The next day, I could barely walk. I wasn’t following a naturopathic training program at that time that would have helped me with endurance, performance, and recovery. The other interesting thing to me was that I started the event with relatively clear skin. I have struggled with acne since I was 14 years old and the day after the race, my skin exploded in acne! I remember saying to a friend “Why is this happening to m skin” and her response was “It is because you are TOXIC!” At that time in my life, I was still very sensitive and I found her remark rather toxic emotionally. I left feeling insulted and even more embarrassed. Now, I look back and I am amazed at what we store inside of us. Our skin is our largest organ and an important organ of detoxification. I always tell patients that when the body tries to eliminate, it is a good thing.

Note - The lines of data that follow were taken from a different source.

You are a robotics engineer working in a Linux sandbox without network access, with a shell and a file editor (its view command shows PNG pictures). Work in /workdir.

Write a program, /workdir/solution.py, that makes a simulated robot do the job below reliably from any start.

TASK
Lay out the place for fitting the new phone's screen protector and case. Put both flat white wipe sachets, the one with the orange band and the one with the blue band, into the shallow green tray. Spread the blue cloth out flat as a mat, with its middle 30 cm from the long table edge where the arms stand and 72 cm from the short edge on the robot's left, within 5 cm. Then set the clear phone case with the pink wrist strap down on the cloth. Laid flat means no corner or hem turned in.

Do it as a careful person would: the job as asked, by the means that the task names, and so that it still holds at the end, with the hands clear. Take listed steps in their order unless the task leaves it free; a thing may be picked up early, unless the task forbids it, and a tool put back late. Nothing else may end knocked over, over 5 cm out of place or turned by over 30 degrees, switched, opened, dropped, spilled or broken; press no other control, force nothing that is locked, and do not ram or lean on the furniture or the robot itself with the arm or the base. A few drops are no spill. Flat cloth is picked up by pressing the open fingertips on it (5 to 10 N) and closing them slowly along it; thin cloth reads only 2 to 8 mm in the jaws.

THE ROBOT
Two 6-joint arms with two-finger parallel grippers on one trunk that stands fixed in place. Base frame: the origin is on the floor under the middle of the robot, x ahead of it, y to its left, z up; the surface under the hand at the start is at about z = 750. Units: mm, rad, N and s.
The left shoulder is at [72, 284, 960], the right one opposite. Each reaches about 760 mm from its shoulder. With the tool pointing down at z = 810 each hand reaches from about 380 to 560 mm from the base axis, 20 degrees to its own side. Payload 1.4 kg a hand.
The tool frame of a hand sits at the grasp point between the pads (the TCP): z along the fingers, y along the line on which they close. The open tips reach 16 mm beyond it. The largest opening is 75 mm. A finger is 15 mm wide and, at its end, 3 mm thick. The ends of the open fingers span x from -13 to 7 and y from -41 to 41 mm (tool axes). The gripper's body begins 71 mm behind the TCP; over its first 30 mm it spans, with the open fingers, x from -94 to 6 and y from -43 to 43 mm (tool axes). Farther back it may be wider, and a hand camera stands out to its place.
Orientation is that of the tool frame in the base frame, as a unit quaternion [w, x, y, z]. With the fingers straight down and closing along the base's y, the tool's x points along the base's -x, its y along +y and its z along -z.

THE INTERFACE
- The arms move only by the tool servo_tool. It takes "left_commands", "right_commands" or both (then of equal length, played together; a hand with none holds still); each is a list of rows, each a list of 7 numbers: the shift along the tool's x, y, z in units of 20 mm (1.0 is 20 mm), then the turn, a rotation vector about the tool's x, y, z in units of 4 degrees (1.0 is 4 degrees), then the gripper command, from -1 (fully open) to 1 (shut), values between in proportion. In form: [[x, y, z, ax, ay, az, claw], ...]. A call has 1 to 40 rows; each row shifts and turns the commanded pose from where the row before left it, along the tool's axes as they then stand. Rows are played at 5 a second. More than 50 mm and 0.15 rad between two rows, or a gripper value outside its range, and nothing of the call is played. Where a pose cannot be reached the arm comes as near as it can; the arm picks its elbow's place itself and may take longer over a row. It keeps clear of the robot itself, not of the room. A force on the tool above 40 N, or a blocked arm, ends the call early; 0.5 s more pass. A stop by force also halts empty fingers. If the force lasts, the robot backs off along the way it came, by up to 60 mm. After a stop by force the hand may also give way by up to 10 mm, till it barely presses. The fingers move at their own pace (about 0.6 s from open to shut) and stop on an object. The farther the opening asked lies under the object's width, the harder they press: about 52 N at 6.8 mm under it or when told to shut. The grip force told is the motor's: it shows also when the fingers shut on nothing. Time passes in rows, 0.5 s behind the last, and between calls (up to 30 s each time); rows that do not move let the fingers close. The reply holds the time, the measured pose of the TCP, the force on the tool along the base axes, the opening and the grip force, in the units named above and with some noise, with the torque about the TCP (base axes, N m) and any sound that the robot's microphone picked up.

We live in a toxic world which is why one of the specialties at the clinic is environmental medicine. In my case, this was when I had come off psychotropic pharmaceutical medications that I had been on for 15 years – my body was clearly chemically burdened. Not only did I leave sweat on that race course, I left an environmental puddle of all the chemicals that were stored up in my body. If you are interested in an environmental assessment – we have four NDs at our clinic to help you. Or if you need help supporting your ligaments and joints, schedule an appointment with Dr. Mason-Wood to discuss prolotherapy and PRP by calling 87-521-3595.

Thus ends my story of completing a lifelong dream. Now, when the going gets tough, I always remind myself “C’mon Chris, you’ve done an Ironman, you can DO this!” – whatever this is!